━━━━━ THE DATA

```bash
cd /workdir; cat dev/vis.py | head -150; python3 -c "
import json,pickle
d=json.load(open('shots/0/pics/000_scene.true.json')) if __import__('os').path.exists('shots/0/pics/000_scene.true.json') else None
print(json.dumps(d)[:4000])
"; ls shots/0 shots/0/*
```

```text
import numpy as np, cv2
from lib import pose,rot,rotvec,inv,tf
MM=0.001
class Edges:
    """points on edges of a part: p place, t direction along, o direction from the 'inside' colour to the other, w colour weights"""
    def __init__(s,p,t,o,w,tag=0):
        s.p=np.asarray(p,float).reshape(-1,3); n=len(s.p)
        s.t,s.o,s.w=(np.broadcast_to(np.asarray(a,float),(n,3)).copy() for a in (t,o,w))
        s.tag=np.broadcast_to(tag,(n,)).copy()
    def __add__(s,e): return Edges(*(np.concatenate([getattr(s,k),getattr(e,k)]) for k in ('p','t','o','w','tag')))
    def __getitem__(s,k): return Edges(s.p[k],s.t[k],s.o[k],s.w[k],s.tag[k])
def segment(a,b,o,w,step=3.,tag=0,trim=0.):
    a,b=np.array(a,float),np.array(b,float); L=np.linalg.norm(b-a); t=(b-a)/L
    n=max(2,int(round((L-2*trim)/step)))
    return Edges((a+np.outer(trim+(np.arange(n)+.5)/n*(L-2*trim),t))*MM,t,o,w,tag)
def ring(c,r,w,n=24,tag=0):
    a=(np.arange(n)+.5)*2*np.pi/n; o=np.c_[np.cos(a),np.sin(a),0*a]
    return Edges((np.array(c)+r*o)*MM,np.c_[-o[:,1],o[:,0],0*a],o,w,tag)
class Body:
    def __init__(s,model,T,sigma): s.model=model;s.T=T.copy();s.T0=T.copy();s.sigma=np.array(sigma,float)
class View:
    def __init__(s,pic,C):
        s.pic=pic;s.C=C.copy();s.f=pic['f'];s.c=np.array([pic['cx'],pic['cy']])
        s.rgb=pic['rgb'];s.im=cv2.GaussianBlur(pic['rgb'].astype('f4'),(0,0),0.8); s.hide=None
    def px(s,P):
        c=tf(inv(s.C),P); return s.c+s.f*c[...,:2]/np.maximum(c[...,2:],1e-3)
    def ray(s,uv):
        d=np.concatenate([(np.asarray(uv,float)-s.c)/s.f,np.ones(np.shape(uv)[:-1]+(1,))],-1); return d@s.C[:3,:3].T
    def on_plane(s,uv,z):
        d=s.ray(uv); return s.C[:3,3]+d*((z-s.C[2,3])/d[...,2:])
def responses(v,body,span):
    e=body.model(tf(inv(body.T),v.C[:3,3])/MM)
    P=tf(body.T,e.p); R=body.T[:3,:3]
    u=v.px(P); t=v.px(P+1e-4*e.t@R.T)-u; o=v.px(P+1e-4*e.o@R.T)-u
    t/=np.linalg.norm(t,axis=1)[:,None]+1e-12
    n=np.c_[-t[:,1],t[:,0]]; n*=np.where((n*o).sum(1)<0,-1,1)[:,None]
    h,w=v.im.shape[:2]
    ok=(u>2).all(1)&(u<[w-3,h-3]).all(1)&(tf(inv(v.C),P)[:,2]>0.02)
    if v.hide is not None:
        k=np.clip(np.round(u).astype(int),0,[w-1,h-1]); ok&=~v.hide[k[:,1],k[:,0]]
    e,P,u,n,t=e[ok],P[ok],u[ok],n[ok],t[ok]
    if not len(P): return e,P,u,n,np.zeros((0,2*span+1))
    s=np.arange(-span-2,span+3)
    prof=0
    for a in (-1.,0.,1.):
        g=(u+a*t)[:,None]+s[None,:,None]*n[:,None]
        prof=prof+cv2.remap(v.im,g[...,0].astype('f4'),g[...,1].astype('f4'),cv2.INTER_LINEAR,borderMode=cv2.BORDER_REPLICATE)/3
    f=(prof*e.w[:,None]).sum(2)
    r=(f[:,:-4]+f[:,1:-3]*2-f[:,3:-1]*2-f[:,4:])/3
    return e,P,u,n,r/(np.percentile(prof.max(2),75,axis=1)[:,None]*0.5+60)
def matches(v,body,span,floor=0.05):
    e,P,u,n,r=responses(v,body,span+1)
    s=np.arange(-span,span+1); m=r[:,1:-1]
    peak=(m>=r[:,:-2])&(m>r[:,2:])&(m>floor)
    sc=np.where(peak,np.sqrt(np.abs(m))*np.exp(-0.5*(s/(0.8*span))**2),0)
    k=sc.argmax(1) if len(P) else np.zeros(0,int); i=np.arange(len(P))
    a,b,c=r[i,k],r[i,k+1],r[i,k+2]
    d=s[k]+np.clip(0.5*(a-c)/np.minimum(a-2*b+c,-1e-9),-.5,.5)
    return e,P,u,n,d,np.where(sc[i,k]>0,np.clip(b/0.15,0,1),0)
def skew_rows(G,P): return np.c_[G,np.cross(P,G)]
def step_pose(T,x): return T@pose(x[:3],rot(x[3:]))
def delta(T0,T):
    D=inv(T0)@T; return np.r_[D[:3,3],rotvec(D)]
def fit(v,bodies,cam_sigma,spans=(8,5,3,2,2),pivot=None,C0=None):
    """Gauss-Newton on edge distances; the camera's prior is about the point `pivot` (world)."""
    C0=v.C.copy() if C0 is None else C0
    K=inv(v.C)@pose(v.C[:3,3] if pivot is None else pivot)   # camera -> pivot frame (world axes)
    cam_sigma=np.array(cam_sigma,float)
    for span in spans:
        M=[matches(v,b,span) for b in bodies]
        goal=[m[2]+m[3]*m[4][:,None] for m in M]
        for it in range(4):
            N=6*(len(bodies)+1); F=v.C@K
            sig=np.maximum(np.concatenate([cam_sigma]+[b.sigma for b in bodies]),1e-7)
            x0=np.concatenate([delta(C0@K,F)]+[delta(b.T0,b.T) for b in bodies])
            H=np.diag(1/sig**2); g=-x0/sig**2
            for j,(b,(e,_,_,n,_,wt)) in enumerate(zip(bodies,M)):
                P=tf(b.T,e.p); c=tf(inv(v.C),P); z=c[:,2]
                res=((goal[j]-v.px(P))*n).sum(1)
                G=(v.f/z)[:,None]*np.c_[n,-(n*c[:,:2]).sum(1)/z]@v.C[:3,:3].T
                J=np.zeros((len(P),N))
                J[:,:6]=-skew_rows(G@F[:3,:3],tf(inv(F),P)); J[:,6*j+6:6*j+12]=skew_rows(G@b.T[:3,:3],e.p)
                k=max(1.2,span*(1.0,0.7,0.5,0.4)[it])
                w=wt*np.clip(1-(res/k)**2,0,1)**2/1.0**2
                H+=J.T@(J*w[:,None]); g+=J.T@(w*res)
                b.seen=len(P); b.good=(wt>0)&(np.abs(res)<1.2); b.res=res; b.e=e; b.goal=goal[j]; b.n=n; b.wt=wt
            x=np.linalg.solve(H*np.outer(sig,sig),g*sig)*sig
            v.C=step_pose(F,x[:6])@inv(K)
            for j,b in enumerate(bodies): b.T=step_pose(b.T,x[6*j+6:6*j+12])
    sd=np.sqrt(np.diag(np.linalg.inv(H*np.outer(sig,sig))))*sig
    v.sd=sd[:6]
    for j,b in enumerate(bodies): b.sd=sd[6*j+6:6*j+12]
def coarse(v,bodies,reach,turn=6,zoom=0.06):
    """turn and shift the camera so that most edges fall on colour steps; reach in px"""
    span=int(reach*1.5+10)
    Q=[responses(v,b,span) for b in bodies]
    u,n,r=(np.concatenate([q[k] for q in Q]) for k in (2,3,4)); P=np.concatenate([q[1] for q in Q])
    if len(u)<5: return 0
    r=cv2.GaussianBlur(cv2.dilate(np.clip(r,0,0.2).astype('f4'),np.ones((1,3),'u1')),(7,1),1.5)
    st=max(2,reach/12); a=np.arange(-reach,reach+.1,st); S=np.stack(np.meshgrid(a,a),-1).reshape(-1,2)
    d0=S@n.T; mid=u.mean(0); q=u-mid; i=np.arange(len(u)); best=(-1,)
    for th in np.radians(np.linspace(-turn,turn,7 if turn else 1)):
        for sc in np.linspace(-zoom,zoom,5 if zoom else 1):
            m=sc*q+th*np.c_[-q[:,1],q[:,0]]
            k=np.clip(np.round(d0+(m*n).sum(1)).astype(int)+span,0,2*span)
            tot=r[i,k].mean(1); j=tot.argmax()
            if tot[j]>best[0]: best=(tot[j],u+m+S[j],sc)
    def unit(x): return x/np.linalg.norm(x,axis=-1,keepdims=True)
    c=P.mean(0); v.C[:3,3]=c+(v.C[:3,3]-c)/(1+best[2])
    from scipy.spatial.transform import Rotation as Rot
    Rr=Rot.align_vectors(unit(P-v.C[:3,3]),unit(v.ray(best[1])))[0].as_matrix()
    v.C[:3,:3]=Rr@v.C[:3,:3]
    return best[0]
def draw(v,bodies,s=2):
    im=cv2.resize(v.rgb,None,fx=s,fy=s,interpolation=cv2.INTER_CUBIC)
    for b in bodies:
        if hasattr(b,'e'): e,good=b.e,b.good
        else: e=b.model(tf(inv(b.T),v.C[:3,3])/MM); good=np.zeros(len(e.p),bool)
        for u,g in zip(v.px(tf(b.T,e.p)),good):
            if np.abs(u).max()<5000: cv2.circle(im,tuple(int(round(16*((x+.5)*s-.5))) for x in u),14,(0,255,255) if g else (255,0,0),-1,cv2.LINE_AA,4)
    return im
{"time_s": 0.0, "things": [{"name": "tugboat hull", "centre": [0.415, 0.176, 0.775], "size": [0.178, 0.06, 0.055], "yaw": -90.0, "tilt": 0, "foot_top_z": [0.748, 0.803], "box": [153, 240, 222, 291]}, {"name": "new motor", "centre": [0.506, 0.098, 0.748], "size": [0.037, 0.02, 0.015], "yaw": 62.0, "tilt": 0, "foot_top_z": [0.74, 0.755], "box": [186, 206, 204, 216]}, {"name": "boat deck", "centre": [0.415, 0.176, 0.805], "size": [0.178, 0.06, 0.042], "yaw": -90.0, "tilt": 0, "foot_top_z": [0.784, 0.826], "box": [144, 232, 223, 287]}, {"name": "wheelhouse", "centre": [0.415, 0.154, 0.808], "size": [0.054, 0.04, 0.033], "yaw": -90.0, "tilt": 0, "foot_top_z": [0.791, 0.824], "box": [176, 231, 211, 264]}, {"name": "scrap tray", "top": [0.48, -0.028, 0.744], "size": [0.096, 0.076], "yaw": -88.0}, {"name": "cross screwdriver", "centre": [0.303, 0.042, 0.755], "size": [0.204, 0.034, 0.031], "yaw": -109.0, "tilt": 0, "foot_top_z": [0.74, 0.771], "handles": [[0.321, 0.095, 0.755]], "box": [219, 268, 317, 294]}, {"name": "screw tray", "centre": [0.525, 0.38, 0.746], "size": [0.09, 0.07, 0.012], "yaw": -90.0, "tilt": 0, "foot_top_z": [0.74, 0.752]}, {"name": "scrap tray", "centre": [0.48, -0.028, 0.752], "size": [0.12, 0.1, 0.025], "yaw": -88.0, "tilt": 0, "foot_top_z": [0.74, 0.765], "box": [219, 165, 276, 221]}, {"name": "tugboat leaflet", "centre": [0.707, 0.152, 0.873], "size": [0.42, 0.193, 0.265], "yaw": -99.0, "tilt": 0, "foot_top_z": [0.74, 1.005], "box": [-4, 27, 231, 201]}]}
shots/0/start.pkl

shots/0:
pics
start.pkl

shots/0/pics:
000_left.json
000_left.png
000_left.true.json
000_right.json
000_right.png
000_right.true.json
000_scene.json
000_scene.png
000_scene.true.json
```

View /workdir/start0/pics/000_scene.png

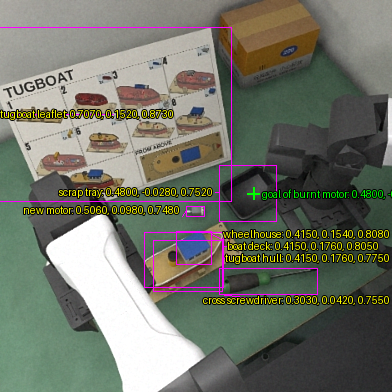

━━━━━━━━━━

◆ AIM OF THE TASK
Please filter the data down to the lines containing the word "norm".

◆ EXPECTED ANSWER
    a,b=np.array(a,float),np.array(b,float); L=np.linalg.norm(b-a); t=(b-a)/L
    t/=np.linalg.norm(t,axis=1)[:,None]+1e-12
    def unit(x): return x/np.linalg.norm(x,axis=-1,keepdims=True)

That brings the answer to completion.